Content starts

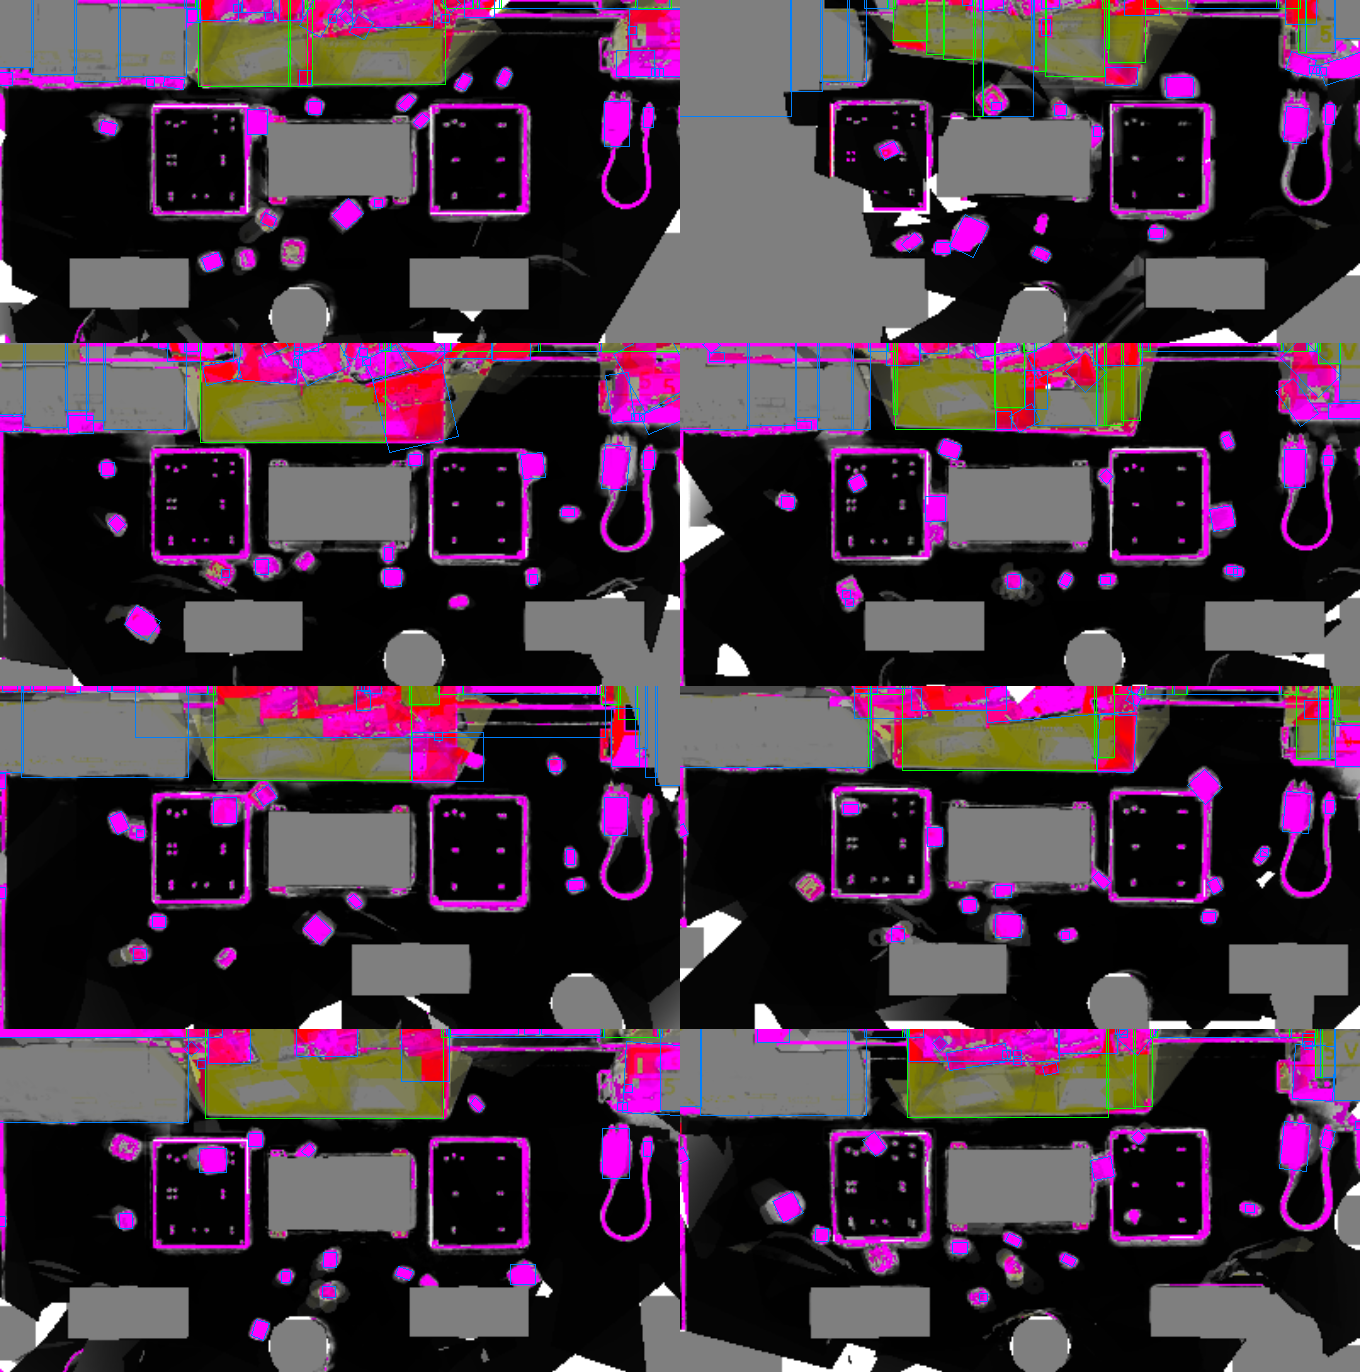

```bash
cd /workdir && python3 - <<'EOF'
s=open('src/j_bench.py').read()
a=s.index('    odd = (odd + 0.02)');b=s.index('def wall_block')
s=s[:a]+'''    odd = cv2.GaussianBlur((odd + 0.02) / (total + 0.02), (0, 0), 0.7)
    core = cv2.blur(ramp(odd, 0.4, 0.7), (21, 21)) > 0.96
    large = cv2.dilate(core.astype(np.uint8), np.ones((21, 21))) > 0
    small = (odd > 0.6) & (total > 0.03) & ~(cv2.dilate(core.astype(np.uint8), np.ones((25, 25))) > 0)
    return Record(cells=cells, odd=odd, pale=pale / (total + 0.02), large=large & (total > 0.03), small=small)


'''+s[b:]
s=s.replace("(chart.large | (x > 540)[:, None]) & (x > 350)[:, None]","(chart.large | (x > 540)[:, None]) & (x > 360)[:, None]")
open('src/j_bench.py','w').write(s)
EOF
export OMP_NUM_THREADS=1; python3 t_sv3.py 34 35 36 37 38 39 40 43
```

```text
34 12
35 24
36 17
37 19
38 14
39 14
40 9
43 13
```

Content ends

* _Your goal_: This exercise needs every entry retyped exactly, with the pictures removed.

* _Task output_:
```bash
cd /workdir && python3 - <<'EOF'
s=open('src/j_bench.py').read()
a=s.index('    odd = (odd + 0.02)');b=s.index('def wall_block')
s=s[:a]+'''    odd = cv2.GaussianBlur((odd + 0.02) / (total + 0.02), (0, 0), 0.7)
    core = cv2.blur(ramp(odd, 0.4, 0.7), (21, 21)) > 0.96
    large = cv2.dilate(core.astype(np.uint8), np.ones((21, 21))) > 0
    small = (odd > 0.6) & (total > 0.03) & ~(cv2.dilate(core.astype(np.uint8), np.ones((25, 25))) > 0)
    return Record(cells=cells, odd=odd, pale=pale / (total + 0.02), large=large & (total > 0.03), small=small)


'''+s[b:]
s=s.replace("(chart.large | (x > 540)[:, None]) & (x > 350)[:, None]","(chart.large | (x > 540)[:, None]) & (x > 360)[:, None]")
open('src/j_bench.py','w').write(s)
EOF
export OMP_NUM_THREADS=1; python3 t_sv3.py 34 35 36 37 38 39 40 43
```

```text
34 12
35 24
36 17
37 19
38 14
39 14
40 9
43 13
```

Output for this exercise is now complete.